ILLINOIS – One cat and two families. And a whole lot of mystery remaining as to just what happened over the past two and a half years.
One woman says her cat went missing back in September of 2013.
Another woman says a cat was literally begging to come into her home at exactly the same time. She and her husband let it the kitty in and kept the cat for two and a half years claiming they weren’t able to locate the owner.
Meanwhile, the original owner has been living just three doors away from the cat and never knew it all this time
Joey is the Himalayan cat who is at the center of this tale and he is tugging at the heart strings of two Bloomingdale families.
Joey was adopted by Nichole Milone back in March of 2011. With taxes, she paid in upwards of $1100 for him and has all the papers to prove he was micro chipped.
But Shawnie and Steve Godke have been caring for Joey for the last two and half years since the white cat darkened their door day after day, they claim.
Shawnie claims the cat was abused, neglected and unwanted. 2013 photos show Joey when his fur was severely matted, dirty and he was filled with burrs.
That cat, she and her husband contend, chose them.
“He was trying to come in for months upon months upon months,” she says. “And we stated, ‘Here is food and water, now go home kitty cat. You need to go home to your owners.’”
But he kept coming back and coming again, she says.
Meanwhile, just three doors down in September of 2013, Nichole Milone filed a police report, contacted her microchip manufacturer PetKey and also posted a hundred or so of these fliers all over town at animal shelters, the police station, even local grocery stores looking for her indoor/outdoor cat Joey. Nothing came of anything she attempted.
“I assumed he was probably taken by a coyote or something,” Nichole claims.
Fast forward now – two and a half years later to April 29, 2016.
Nichole was entering her yard from the back and just so happened to glance up at her neighbor’s home where she says she saw her own cat.
“What is the possibility that my cat is three doors down from my house this whole time?”
Pretty darn good apparently.
Nichole immediately called police and had his microchip scanned and it was indeed Joey.
Police will not press charges and the Godkes refuse to give up their prized pet. They admit they never reached out to police or any animal shelters when they first took Joey in. They relied solely on the microchip system to reunite Joey with its rightful owner.
Here is the problem: Their vet looked up the chip number on only one website: RFID-USA Microchip Registry – USA. and It showed “microchip unregistered”. If you plug in that same 10-digit number on the American Animal Hospital Association website, missing cat Joey comes right up and links you directly to the PetKey people.
And when you simply Google “Joey missing cat Bloomingdale Illinois,” PetKey’s link is the very first one listed.
Also, the Godkes have been calling the cat Joey from almost the beginning. How is that possible if they never knew the animal before it just showed up at their home? They say a neighbor in the same subdivision told them about the name and so they decided to go with it!
Shawnie explains, “This neighbor that told our neighbor said that this cat must be from somewhere in the subdivision and that woman heard his name must somehow be Joey. … My focus was on what was best for this animal. And if this person that decided to give it that type of life wanted it back, then that person was going to have to come and make themselves available.”
Nichole claims she has tried.
“I have a cat that has a chip and I can’t get it back. So what’s the point of the chip? I’m not furious. I’m not mad at them. I think it’s sad how they are handling the situation. I feel the same way that they did. He was part of my family.”

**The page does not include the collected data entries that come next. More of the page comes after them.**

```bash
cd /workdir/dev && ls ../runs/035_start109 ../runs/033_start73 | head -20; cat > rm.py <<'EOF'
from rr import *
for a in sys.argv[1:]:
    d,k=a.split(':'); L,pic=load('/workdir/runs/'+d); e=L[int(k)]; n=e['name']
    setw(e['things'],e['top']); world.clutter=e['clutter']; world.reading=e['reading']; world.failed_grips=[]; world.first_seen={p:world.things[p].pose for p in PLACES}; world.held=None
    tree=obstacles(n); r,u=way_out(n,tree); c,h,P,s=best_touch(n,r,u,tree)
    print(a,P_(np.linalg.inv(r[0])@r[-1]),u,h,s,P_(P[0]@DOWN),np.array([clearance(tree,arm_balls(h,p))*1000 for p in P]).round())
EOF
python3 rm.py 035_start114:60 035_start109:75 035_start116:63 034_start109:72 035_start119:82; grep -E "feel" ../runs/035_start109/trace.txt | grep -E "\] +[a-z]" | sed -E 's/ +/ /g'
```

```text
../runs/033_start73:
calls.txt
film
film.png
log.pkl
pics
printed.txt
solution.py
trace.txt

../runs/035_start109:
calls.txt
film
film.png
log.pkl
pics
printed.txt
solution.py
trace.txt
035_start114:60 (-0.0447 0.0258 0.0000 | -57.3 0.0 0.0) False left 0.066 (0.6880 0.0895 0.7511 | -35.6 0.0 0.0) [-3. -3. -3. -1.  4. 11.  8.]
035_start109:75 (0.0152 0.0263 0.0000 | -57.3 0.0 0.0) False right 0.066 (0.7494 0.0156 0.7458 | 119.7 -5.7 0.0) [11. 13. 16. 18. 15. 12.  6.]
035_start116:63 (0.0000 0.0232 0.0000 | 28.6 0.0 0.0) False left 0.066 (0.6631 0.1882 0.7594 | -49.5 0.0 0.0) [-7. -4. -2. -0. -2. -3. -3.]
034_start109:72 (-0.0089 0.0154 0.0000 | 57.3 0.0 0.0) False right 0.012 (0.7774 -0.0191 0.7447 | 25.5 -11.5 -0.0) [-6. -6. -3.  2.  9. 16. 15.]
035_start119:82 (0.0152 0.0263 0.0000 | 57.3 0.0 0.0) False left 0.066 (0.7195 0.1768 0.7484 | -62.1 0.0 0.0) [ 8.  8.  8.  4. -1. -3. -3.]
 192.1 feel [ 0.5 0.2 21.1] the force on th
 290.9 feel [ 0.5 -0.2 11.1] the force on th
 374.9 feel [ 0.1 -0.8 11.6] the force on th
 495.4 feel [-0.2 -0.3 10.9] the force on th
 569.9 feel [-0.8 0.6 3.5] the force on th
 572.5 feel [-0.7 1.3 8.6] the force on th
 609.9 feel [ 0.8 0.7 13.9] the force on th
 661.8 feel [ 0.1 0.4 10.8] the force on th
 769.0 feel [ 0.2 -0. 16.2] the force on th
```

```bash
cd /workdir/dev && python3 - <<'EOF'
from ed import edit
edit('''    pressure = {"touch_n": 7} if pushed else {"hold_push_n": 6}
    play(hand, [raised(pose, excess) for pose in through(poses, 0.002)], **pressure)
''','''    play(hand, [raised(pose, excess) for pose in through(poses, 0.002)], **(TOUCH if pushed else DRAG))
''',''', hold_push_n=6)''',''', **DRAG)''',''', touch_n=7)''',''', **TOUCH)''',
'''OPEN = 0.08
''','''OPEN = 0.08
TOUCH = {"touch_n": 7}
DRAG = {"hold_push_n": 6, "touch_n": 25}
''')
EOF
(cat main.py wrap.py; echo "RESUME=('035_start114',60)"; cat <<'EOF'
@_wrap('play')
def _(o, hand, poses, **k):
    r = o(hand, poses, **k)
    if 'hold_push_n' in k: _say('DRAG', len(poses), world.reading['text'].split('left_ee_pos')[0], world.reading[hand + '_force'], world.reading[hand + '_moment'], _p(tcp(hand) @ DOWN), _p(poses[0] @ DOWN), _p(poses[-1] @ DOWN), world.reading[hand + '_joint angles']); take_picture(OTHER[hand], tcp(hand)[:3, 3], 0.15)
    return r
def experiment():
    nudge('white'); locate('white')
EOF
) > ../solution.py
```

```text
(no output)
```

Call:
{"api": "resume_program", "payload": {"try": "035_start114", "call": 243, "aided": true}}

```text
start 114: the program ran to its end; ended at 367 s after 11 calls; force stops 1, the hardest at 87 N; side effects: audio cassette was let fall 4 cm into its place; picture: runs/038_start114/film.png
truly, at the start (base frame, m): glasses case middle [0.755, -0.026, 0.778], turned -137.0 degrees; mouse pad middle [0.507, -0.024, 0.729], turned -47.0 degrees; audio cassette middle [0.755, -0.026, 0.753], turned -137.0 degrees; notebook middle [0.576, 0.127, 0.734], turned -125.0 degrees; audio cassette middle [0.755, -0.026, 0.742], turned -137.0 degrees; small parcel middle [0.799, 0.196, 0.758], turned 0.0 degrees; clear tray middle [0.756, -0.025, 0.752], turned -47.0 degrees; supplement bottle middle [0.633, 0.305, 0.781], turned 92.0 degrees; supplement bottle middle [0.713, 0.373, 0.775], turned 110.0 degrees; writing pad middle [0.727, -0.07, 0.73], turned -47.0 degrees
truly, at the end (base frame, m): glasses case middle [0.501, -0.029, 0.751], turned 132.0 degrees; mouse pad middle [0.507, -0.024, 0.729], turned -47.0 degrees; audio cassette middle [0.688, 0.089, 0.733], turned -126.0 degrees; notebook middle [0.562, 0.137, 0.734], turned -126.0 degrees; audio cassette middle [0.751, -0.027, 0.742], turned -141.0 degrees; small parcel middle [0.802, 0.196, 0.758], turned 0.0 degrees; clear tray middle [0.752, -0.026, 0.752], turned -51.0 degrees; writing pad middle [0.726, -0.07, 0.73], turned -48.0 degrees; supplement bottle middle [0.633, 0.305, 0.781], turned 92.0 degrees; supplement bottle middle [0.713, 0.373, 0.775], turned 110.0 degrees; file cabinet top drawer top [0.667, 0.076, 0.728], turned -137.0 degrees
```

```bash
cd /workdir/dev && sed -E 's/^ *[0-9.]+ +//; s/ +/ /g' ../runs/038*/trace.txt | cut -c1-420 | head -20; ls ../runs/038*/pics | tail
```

So what will happen now? Police say there is no proof of criminal intent in this case and they will not press charges. Now, both sides have hired lawyers.
Both families want Joey the Cat. In fact, the Godkes have even requested a no-trespass order from police so that the Milone family risks arrest if they even try to go to the Godke home.
A “for sale” sign now sits in the Godkes front yard.
This means that shared cat custody is not a likely resolution.